Future historians (with the usual if-there-are-any caveat) will marvel that economic conditions were such in 20th century North America that a fair amount of Baby Boomers found themselves able to sell their houses for enormous 21st century profits and spend a half-million dollars on a motorhome and a Lexus SUV to tow behind it, and find public campgrounds in national forests to stay in, and little slices of eternity that lasted through sunset most nights. If the weather turned mean, they moved. If the weather turned beautiful somewhere else, they moved. No human had ever been as free, as able to live without an enclosing community, as divorced from the worries of place as these people.

Even so, they weren’t completely without care. Slices of eternity add up when you’re a mortal being, and they did get old.

 

When I was twenty-one—fifty years ago—I was a wilderness ranger responsible for taking care of Sawtooth, Alpine, and Goat Lakes, and the rest of the Iron Creek drainage west of Stanley. One of my end-of-week responsibilities was to contact all the people in the Iron Creek Campground, because most of them were camped there so they could hike up into the wilderness. I had a brief spiel, which was in essence a request to go easy on the wilderness. Don’t turn your camp into a homestead, don’t throw litter around, don’t burn the forest down.

I knocked on the door of a new camper sitting on a new pickup and a little old man opened it. I introduced myself and said my piece, and he invited me in and forced me to accept a beer. He showed me around the camper, which took longer than I expected because he opened all the drawers and demonstrated all the appliances and showed me a full pantry. He was self-sufficient and well-prepared to stay that way.

He had not planned on being alone, however. He and his wife had planned this retirement and she had filled all the drawers with cooking utensils and stocked the pantry and picked out the bedspread. Then she had died, before they had had a chance to travel. He was traveling alone, living her dream in her honor, lonely in a beautiful place, glad to have my company for a brief moment even if I was reciting Forest Service regulations to him. He showed me everything his wife had put together for them, holding her things up to the light as if that would bring her back.

He had left the campground when I returned after my weekend. Since that time I’ve wondered if eternity is something humans should look forward to. I’ve decided it won’t be much fun if you have to face it all by yourself, when everything you see reminds you of time lost.

 

A decade ago Julie and I visited the Salton Sea, whose shores are marked by the grids of abandoned subdivisions. The place had been marketed as a seaside vacation paradise, but the waters began shrinking and turning putrid. Fish kills marked the shorelines after heat waves. People who had built vacation houses eventually walked away from them.

There were still people living there, in spite of the heat and the stench. A lot of them were living in old motor homes and campers, some of which rested on flat tires. Some of them had been completely enclosed by patched-together buildings. Tarps served as roofs. Windshields were frosted with cracks.
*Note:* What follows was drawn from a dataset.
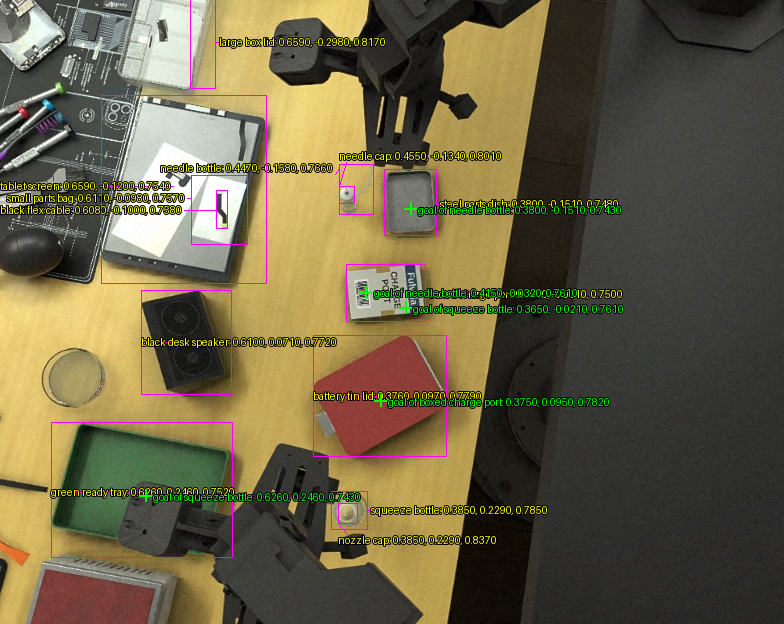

Junked cars marked the corners of lots.

“This is where RVs go to die,” I told Julie, and since that time I’ve joked that if we ever get a Sprinter Van, it’ll be from a Salton Sea used car lot.

It’s hard for me to go to Redfish without imposing a vision of the Salton Sea upon it. I know I shouldn’t do that, and I know that Redfish has a much better chance of ending up like Lake Louise—with its vast expensive hotel—than a slum that smells like rotting fish. But the shiny motorhomes and the military-style trailers and the 4-wheel-drive vans? They’ll be elsewhere, old and patched together, repurposed for survival, not recreation, because whether they can move or not, they’re still a roof over the head, a small space that can be warmed by the sun, shelter from the storm.